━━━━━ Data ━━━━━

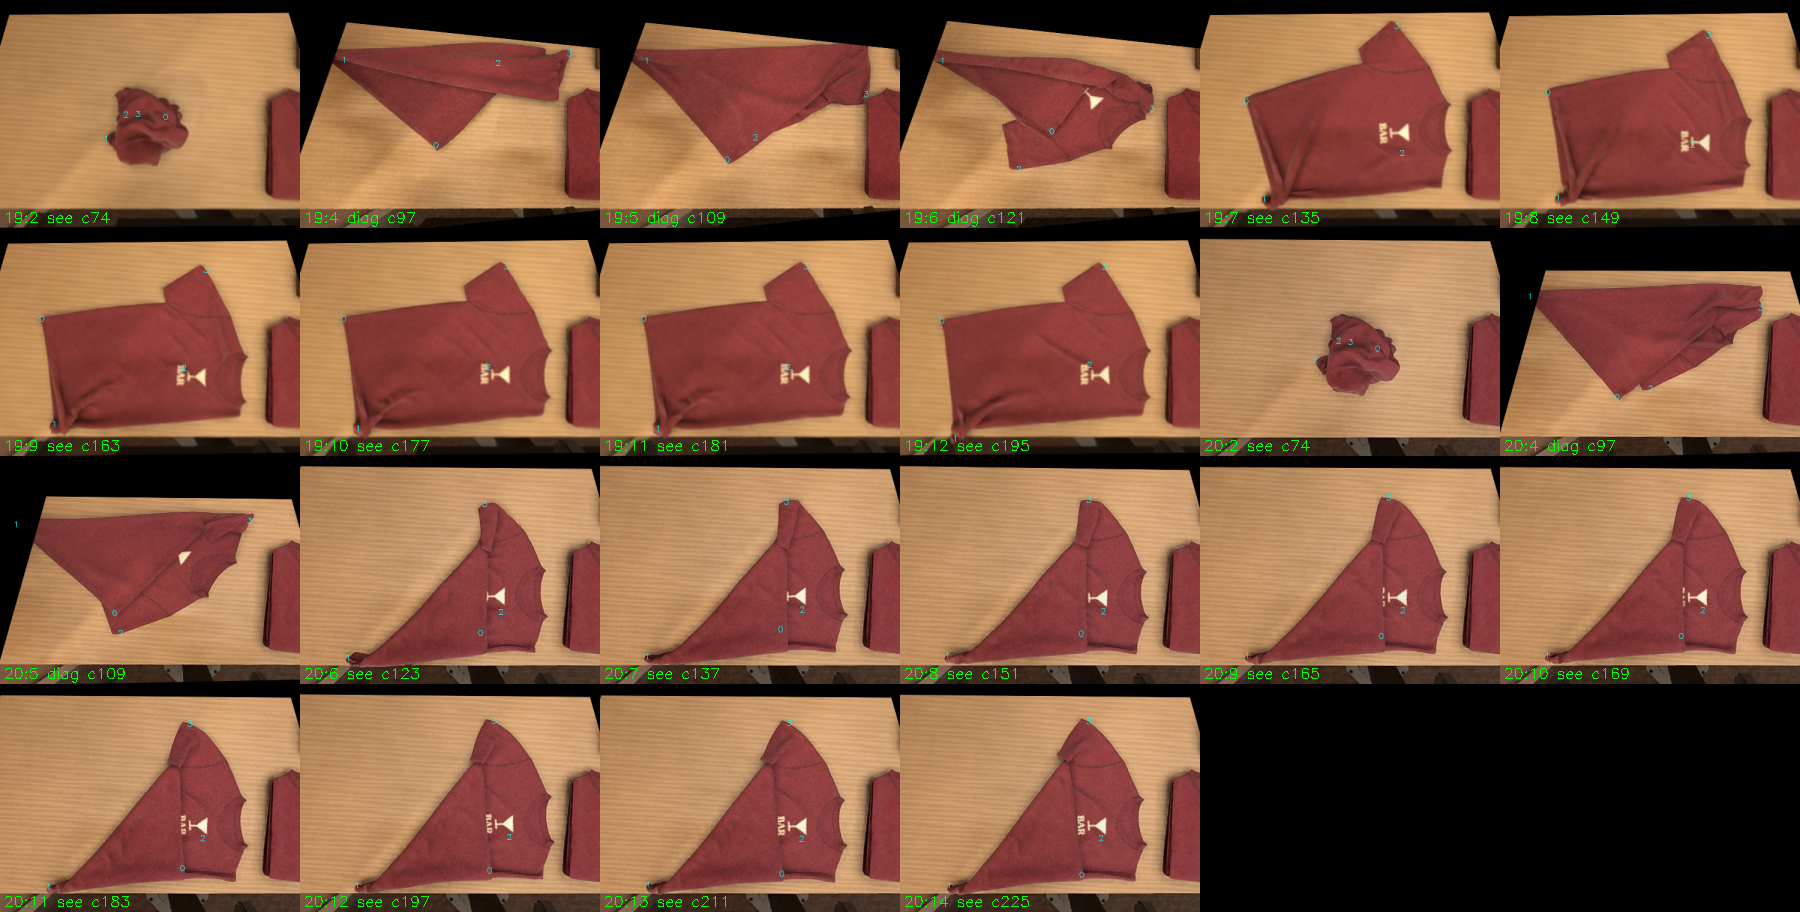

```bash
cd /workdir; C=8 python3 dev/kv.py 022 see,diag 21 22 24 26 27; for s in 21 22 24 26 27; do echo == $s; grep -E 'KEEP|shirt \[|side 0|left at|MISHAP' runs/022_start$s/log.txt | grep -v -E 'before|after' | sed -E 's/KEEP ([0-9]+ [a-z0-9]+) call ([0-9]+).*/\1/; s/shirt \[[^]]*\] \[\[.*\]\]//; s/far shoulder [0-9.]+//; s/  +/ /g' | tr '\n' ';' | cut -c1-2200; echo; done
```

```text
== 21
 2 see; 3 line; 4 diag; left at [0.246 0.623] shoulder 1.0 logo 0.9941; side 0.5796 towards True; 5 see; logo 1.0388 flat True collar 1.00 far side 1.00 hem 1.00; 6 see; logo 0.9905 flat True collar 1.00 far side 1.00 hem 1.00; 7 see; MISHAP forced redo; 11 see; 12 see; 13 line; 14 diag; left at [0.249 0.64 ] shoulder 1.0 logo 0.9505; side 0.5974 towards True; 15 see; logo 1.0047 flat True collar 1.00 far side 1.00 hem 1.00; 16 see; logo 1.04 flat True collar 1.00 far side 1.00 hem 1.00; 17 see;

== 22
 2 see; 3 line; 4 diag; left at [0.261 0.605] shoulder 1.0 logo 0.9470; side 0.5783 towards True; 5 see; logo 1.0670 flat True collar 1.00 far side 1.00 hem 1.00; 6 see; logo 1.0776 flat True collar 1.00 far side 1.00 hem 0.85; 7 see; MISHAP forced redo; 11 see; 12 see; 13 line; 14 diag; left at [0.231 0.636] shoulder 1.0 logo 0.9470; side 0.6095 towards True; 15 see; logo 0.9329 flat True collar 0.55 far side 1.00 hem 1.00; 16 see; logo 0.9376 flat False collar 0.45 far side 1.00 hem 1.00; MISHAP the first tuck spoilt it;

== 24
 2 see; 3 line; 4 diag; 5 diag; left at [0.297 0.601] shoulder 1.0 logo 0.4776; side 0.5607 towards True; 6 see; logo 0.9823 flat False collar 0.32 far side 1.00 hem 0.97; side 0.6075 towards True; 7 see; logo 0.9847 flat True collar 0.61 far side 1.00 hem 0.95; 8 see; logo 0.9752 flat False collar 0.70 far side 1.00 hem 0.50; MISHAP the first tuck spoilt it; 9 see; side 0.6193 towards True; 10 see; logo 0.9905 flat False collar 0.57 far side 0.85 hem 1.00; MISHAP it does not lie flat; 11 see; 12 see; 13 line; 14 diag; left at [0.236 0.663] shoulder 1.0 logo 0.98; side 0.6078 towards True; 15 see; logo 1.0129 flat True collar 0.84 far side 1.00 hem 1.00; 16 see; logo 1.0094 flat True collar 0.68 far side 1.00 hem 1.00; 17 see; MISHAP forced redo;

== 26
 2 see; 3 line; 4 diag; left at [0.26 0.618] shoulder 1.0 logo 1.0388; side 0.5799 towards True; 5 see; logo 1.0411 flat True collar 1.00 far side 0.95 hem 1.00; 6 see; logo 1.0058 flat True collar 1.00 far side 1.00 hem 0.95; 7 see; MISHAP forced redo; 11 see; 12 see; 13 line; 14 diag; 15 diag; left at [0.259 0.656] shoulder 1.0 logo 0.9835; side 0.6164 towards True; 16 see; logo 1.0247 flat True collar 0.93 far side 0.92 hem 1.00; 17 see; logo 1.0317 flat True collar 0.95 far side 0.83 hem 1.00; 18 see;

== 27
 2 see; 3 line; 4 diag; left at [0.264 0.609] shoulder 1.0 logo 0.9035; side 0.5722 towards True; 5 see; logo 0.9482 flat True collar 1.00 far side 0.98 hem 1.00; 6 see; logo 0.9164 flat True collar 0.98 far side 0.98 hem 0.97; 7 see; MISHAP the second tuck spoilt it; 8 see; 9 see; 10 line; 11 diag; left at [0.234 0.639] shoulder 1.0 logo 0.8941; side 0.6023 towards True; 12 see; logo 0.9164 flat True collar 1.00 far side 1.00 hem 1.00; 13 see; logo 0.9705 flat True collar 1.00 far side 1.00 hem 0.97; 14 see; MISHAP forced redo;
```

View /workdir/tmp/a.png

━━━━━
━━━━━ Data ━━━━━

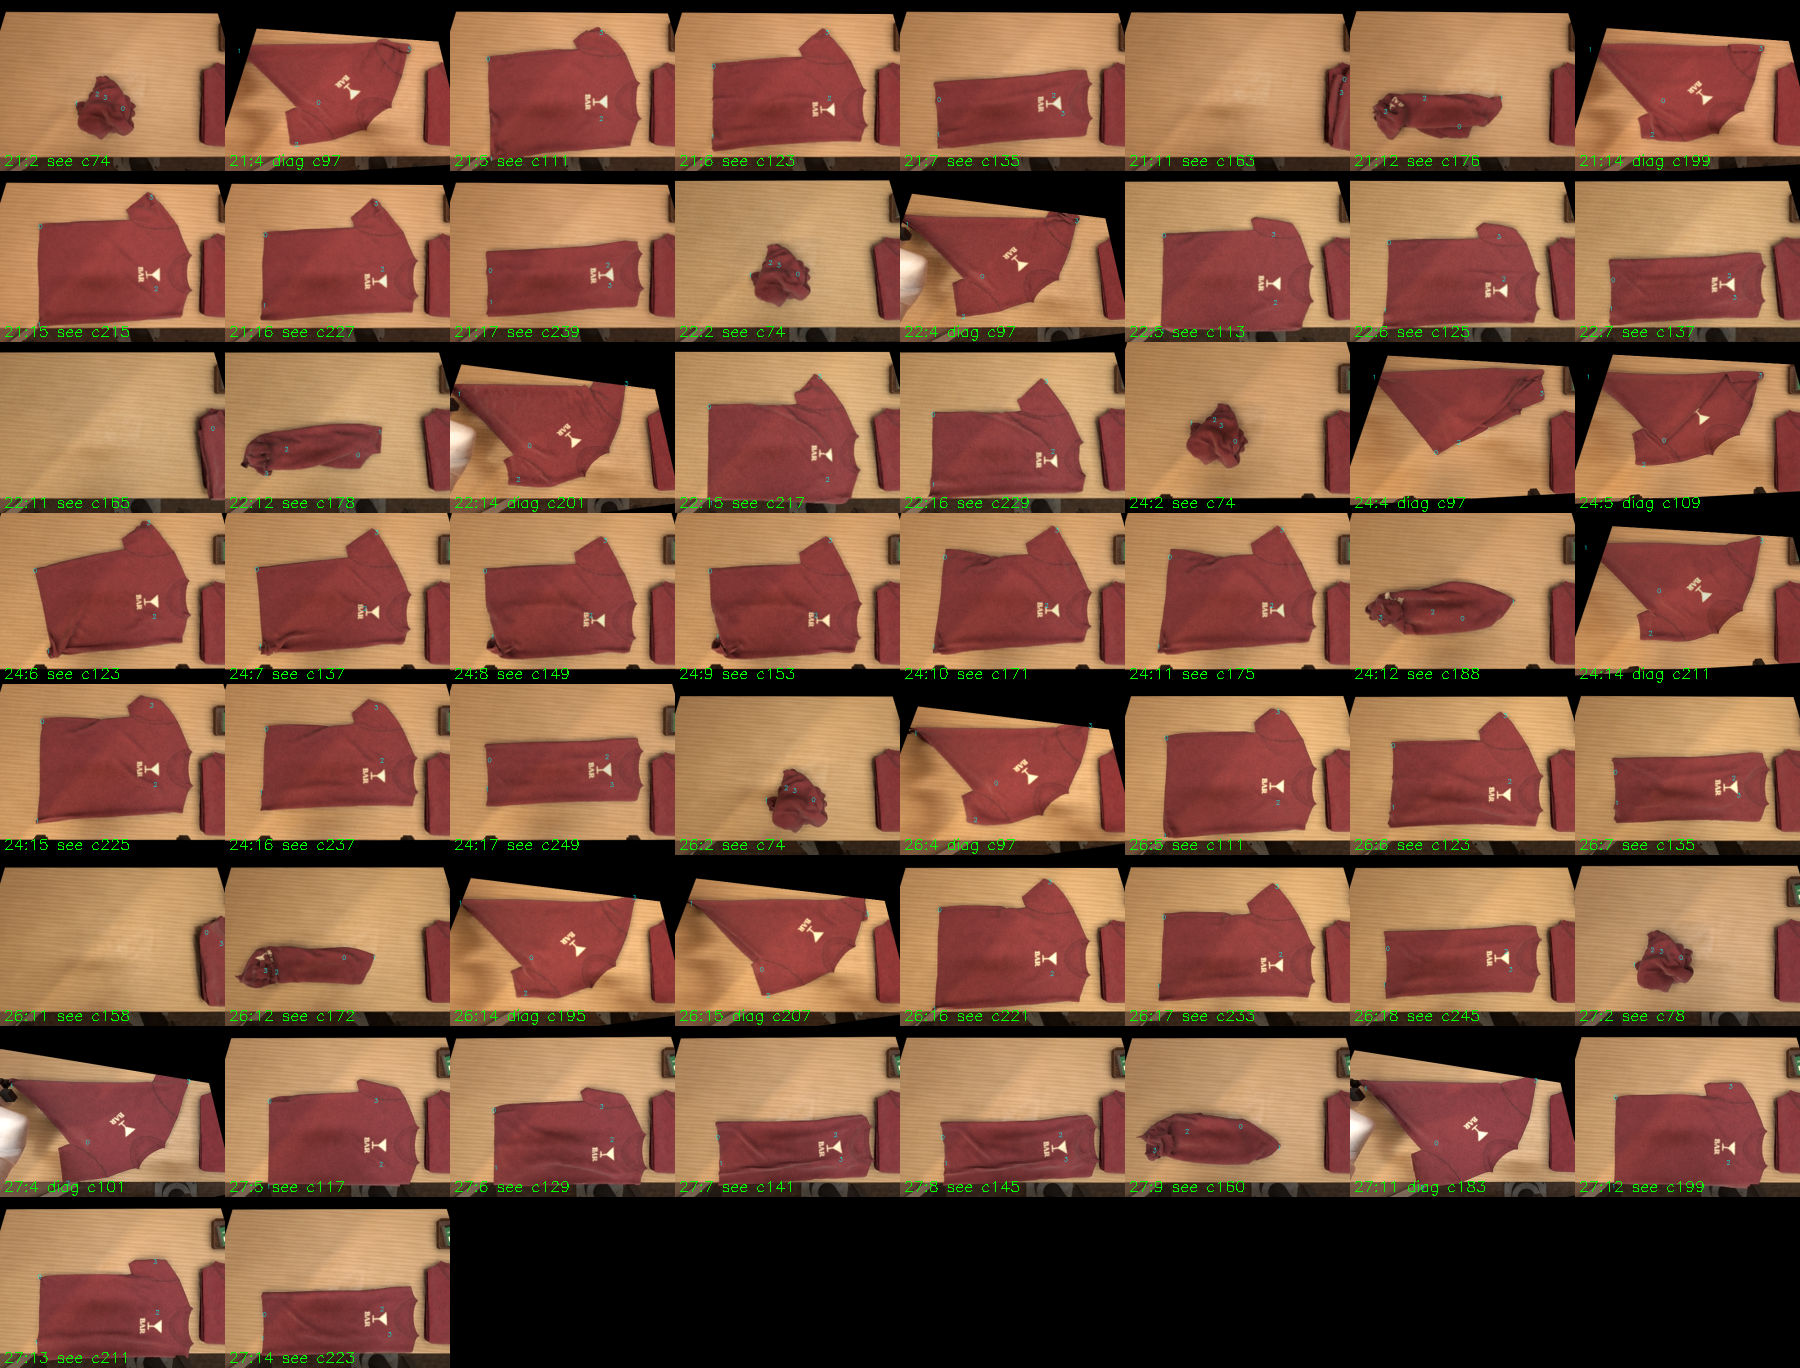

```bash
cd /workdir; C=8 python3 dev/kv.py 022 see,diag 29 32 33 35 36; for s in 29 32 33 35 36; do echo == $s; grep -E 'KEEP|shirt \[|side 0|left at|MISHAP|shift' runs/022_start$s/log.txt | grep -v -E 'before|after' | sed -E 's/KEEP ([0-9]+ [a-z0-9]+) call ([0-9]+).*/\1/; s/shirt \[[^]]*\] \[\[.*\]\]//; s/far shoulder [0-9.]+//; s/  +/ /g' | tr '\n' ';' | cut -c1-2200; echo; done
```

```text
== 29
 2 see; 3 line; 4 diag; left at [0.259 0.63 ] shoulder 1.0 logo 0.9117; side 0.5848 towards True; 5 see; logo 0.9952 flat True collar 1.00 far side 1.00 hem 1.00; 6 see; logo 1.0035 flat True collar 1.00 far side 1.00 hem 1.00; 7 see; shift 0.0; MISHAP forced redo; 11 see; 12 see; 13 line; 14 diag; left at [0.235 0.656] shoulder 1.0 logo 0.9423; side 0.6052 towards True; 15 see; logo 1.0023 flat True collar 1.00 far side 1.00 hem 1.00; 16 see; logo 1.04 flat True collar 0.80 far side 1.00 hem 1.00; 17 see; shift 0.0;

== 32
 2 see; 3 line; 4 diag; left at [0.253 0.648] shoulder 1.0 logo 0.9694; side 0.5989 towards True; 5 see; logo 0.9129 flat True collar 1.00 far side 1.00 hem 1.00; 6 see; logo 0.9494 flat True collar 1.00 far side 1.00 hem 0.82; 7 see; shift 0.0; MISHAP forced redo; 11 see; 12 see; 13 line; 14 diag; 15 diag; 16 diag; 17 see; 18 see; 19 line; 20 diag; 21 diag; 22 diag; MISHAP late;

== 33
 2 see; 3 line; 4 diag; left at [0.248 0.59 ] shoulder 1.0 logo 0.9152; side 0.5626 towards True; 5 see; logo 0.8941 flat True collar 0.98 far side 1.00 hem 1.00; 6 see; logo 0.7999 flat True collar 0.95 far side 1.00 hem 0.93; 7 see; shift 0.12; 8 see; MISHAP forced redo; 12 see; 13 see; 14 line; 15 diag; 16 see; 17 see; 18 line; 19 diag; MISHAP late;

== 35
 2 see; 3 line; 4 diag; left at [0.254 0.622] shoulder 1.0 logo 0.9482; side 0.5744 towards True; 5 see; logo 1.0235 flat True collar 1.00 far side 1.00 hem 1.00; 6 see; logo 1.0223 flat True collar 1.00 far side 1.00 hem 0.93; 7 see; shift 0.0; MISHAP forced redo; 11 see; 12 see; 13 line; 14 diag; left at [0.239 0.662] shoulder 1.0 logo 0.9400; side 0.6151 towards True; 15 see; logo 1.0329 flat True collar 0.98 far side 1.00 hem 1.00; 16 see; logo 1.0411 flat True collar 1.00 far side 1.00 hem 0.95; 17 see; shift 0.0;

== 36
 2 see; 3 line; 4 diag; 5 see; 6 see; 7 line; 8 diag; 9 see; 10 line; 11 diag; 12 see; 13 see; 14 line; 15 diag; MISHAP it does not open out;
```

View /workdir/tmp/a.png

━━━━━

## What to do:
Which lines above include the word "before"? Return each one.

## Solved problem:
cd /workdir; C=8 python3 dev/kv.py 022 see,diag 21 22 24 26 27; for s in 21 22 24 26 27; do echo == $s; grep -E 'KEEP|shirt \[|side 0|left at|MISHAP' runs/022_start$s/log.txt | grep -v -E 'before|after' | sed -E 's/KEEP ([0-9]+ [a-z0-9]+) call ([0-9]+).*/\1/; s/shirt \[[^]]*\] \[\[.*\]\]//; s/far shoulder [0-9.]+//; s/  +/ /g' | tr '\n' ';' | cut -c1-2200; echo; done
cd /workdir; C=8 python3 dev/kv.py 022 see,diag 29 32 33 35 36; for s in 29 32 33 35 36; do echo == $s; grep -E 'KEEP|shirt \[|side 0|left at|MISHAP|shift' runs/022_start$s/log.txt | grep -v -E 'before|after' | sed -E 's/KEEP ([0-9]+ [a-z0-9]+) call ([0-9]+).*/\1/; s/shirt \[[^]]*\] \[\[.*\]\]//; s/far shoulder [0-9.]+//; s/  +/ /g' | tr '\n' ';' | cut -c1-2200; echo; done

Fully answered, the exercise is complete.